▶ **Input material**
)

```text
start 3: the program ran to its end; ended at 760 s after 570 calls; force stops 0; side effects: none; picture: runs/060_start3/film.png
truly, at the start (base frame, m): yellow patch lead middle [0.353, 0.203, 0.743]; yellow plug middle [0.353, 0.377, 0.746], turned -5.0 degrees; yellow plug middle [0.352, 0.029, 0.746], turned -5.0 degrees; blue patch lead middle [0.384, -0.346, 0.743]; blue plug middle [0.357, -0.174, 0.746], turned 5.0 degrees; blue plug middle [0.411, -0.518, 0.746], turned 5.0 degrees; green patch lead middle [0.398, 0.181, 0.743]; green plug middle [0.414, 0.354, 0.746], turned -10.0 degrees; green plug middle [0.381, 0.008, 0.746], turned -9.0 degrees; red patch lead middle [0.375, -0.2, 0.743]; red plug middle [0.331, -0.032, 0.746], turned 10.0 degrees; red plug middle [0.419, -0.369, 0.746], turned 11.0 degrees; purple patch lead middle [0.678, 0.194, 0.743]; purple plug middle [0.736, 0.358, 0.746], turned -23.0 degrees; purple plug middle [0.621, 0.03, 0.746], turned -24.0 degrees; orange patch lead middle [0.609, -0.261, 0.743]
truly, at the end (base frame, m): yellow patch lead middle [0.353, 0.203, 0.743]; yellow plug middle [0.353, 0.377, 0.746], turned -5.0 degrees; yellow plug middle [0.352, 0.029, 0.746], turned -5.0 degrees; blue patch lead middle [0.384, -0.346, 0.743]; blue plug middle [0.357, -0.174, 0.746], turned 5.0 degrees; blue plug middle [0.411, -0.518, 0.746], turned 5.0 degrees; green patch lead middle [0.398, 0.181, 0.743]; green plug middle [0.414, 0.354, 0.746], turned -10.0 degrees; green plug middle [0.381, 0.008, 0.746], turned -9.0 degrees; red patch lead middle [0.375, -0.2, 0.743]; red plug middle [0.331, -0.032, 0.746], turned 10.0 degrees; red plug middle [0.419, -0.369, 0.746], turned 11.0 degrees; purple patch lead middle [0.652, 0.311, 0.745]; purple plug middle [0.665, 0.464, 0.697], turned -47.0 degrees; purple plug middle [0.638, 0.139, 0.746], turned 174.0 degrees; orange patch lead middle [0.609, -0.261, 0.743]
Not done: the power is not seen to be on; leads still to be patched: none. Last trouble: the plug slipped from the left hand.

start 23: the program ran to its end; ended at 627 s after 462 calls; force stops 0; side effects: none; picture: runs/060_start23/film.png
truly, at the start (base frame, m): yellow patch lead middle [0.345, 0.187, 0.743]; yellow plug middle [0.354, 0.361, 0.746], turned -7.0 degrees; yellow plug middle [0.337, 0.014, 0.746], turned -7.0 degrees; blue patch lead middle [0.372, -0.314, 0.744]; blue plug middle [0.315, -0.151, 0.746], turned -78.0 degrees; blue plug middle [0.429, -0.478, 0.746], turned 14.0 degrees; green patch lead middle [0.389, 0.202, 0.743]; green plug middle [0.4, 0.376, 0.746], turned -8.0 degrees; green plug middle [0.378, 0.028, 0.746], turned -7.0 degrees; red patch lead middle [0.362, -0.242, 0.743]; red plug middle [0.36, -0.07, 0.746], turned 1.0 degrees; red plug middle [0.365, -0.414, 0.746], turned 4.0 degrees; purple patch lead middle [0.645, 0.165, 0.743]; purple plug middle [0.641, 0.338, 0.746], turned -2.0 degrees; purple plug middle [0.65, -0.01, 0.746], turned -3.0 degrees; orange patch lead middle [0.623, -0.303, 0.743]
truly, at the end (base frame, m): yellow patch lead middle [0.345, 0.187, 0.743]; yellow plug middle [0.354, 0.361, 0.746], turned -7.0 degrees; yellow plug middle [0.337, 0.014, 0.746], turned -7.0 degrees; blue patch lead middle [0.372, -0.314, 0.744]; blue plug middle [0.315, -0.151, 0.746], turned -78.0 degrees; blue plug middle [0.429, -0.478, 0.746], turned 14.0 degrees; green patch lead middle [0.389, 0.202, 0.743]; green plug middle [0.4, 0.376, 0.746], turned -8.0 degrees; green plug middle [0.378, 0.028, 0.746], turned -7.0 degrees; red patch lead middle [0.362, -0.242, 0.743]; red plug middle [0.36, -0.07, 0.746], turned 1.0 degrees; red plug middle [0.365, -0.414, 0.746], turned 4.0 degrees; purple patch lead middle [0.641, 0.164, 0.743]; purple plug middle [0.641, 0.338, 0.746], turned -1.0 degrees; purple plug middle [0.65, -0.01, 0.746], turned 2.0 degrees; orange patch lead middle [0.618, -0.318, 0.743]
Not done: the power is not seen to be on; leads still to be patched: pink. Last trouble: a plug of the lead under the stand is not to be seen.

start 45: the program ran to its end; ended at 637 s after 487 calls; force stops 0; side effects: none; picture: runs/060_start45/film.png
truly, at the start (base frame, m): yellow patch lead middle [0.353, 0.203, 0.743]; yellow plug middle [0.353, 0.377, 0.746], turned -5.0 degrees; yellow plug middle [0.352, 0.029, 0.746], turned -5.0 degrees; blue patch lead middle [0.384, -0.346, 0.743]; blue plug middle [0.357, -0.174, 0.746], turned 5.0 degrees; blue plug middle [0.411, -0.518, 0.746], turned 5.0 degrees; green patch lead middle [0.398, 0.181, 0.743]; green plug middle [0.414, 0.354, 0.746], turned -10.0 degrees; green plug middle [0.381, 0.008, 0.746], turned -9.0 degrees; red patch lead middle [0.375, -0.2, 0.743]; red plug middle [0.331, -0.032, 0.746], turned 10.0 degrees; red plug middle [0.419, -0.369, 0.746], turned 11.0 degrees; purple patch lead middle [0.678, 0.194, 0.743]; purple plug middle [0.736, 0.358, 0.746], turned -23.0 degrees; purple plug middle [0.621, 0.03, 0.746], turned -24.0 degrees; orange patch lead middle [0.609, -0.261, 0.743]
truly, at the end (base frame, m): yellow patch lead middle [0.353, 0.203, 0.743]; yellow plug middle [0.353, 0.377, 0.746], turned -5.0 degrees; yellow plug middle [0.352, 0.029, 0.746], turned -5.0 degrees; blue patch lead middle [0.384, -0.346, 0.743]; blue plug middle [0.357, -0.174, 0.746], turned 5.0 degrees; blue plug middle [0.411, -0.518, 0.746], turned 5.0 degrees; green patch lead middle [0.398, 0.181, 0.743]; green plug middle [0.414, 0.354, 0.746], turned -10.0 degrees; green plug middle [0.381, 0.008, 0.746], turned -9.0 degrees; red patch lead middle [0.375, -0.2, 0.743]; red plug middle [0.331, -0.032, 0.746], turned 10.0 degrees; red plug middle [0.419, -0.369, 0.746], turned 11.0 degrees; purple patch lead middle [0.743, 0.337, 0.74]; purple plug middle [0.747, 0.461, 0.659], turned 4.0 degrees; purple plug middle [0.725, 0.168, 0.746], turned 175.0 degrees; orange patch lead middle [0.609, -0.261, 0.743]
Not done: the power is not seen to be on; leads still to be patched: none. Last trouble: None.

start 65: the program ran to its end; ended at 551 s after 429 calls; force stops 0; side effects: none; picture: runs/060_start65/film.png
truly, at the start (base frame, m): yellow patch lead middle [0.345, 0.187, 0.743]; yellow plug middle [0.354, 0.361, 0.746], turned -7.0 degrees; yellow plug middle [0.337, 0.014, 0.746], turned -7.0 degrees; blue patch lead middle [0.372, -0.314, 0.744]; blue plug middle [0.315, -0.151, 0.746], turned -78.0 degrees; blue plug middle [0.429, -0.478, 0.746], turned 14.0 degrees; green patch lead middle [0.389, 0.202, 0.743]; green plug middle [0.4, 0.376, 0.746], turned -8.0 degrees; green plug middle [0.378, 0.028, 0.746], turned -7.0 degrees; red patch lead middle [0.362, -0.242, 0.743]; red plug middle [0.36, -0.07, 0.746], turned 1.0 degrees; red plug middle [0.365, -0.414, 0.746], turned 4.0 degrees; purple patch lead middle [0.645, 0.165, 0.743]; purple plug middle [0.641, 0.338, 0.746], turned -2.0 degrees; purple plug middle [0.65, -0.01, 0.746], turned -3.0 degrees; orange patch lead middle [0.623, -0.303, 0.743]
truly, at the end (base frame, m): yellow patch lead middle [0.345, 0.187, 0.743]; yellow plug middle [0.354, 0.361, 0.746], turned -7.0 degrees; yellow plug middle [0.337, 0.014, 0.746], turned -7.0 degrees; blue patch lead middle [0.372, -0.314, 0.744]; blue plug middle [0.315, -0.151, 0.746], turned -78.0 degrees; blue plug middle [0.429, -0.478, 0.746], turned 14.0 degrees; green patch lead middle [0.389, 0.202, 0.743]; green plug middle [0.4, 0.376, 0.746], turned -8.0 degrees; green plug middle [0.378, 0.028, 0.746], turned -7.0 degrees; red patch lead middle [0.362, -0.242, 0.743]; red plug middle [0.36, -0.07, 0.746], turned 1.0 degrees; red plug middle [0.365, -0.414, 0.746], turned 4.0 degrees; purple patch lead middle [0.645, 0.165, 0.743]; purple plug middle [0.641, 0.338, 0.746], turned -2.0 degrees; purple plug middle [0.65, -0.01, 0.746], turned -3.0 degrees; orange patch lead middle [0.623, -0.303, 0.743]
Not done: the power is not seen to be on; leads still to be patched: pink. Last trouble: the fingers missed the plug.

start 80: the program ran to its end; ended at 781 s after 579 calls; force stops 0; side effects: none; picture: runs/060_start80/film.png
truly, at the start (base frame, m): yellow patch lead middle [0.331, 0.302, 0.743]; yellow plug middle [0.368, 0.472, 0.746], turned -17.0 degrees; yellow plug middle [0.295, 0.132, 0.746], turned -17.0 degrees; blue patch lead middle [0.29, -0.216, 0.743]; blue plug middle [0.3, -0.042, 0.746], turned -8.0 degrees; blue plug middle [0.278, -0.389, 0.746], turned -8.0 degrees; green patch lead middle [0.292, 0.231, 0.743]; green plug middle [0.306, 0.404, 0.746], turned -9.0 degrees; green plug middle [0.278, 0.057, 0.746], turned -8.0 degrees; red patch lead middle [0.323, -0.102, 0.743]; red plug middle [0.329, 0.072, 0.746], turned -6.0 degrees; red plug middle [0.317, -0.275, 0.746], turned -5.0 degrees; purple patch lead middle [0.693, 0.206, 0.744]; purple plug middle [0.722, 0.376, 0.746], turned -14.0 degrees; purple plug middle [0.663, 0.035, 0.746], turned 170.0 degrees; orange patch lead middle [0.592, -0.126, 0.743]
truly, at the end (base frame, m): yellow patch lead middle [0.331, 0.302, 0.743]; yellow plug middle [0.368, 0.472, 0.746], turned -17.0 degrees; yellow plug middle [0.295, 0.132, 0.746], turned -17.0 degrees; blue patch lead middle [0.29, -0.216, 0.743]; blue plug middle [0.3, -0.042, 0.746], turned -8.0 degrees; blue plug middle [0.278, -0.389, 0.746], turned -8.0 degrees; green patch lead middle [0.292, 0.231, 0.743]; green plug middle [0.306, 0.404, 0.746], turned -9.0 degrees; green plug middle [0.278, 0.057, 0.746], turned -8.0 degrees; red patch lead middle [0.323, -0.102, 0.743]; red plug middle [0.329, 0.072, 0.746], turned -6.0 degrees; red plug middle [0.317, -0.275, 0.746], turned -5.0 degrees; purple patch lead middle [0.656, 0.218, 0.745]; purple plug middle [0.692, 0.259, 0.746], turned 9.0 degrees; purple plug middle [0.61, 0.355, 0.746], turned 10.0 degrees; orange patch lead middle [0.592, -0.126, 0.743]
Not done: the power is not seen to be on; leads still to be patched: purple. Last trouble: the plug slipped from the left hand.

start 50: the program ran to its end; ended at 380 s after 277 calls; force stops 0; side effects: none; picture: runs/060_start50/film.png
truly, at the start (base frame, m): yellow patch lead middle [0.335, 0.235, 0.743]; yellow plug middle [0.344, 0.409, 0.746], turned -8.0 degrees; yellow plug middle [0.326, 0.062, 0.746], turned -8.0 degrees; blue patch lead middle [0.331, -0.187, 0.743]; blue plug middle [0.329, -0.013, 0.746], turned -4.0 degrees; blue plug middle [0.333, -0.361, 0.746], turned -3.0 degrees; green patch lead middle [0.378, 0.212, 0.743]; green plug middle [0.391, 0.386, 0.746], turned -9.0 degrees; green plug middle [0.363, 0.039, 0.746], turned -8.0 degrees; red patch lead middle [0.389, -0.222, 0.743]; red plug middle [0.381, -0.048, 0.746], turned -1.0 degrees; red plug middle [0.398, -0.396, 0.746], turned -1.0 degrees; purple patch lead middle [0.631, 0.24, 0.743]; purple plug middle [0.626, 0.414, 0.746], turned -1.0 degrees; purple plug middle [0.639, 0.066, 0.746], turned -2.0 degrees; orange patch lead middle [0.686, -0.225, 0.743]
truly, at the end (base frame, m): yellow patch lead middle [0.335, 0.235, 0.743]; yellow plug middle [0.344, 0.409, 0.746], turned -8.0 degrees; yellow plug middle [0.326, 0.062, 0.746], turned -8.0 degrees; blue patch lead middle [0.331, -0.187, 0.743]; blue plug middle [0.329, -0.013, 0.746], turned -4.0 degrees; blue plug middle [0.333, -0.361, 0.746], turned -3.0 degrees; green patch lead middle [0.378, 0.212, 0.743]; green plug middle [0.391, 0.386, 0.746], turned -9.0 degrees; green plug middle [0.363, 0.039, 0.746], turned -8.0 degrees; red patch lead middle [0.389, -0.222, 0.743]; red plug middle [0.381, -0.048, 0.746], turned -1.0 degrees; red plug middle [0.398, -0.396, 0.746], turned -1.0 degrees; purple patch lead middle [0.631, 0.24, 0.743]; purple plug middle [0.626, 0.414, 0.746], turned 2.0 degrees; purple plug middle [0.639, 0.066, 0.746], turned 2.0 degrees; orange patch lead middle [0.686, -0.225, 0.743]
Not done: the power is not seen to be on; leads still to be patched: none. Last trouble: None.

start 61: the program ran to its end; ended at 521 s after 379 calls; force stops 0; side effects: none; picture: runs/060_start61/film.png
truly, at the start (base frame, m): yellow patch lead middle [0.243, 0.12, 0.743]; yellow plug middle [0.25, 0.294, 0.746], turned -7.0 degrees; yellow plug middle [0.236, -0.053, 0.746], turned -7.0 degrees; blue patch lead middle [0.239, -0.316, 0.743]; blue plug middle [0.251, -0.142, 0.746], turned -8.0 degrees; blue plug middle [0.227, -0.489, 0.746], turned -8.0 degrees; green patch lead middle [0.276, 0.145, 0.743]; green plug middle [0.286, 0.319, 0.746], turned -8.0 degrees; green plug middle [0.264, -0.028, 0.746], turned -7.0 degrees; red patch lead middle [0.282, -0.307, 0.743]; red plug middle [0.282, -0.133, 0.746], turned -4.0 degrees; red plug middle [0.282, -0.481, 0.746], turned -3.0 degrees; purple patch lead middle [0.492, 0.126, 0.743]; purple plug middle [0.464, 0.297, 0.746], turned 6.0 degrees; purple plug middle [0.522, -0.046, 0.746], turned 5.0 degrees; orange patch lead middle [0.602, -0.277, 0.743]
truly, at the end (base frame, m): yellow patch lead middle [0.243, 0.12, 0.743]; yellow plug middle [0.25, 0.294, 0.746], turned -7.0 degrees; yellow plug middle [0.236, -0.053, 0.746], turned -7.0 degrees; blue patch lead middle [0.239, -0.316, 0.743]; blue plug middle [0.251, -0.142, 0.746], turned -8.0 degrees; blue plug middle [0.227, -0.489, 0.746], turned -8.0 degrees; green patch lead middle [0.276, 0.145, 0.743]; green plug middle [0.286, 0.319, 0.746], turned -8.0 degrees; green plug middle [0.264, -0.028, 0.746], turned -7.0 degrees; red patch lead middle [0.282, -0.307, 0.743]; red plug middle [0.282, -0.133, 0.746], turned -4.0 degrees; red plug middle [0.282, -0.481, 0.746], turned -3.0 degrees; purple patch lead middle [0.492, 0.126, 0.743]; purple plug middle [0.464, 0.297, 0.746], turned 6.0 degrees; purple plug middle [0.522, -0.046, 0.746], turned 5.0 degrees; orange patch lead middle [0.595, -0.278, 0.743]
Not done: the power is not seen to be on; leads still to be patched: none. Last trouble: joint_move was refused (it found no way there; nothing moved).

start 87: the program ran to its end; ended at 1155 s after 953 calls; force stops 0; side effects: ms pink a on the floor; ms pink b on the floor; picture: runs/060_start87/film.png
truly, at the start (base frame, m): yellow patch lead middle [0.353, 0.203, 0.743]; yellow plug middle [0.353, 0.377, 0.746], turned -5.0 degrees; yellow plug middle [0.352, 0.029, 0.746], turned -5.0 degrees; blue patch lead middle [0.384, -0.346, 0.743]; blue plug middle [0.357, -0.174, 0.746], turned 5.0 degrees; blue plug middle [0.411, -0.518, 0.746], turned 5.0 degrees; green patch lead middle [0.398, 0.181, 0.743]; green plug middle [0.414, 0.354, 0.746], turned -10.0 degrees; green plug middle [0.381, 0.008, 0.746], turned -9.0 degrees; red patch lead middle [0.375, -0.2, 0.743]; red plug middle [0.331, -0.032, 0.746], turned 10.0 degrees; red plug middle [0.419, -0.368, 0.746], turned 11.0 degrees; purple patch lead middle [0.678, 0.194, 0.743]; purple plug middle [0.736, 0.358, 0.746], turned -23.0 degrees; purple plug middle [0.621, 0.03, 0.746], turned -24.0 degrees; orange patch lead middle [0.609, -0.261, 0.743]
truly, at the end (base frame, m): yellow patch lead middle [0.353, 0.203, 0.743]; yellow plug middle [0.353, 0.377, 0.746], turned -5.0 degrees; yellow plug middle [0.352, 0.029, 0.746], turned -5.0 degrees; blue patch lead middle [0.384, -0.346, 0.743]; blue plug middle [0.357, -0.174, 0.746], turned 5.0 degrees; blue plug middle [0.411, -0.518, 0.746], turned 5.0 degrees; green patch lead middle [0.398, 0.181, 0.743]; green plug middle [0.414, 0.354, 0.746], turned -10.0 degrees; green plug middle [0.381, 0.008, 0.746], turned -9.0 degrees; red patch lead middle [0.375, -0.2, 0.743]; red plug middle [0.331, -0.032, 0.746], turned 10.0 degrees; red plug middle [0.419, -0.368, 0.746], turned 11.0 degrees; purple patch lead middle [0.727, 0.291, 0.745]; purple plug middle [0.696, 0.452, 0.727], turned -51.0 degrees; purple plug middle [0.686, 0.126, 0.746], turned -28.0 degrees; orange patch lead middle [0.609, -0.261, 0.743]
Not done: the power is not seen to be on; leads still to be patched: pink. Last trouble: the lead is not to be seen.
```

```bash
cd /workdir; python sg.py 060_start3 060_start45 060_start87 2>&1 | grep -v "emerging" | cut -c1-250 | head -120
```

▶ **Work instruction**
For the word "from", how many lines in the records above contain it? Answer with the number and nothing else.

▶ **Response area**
2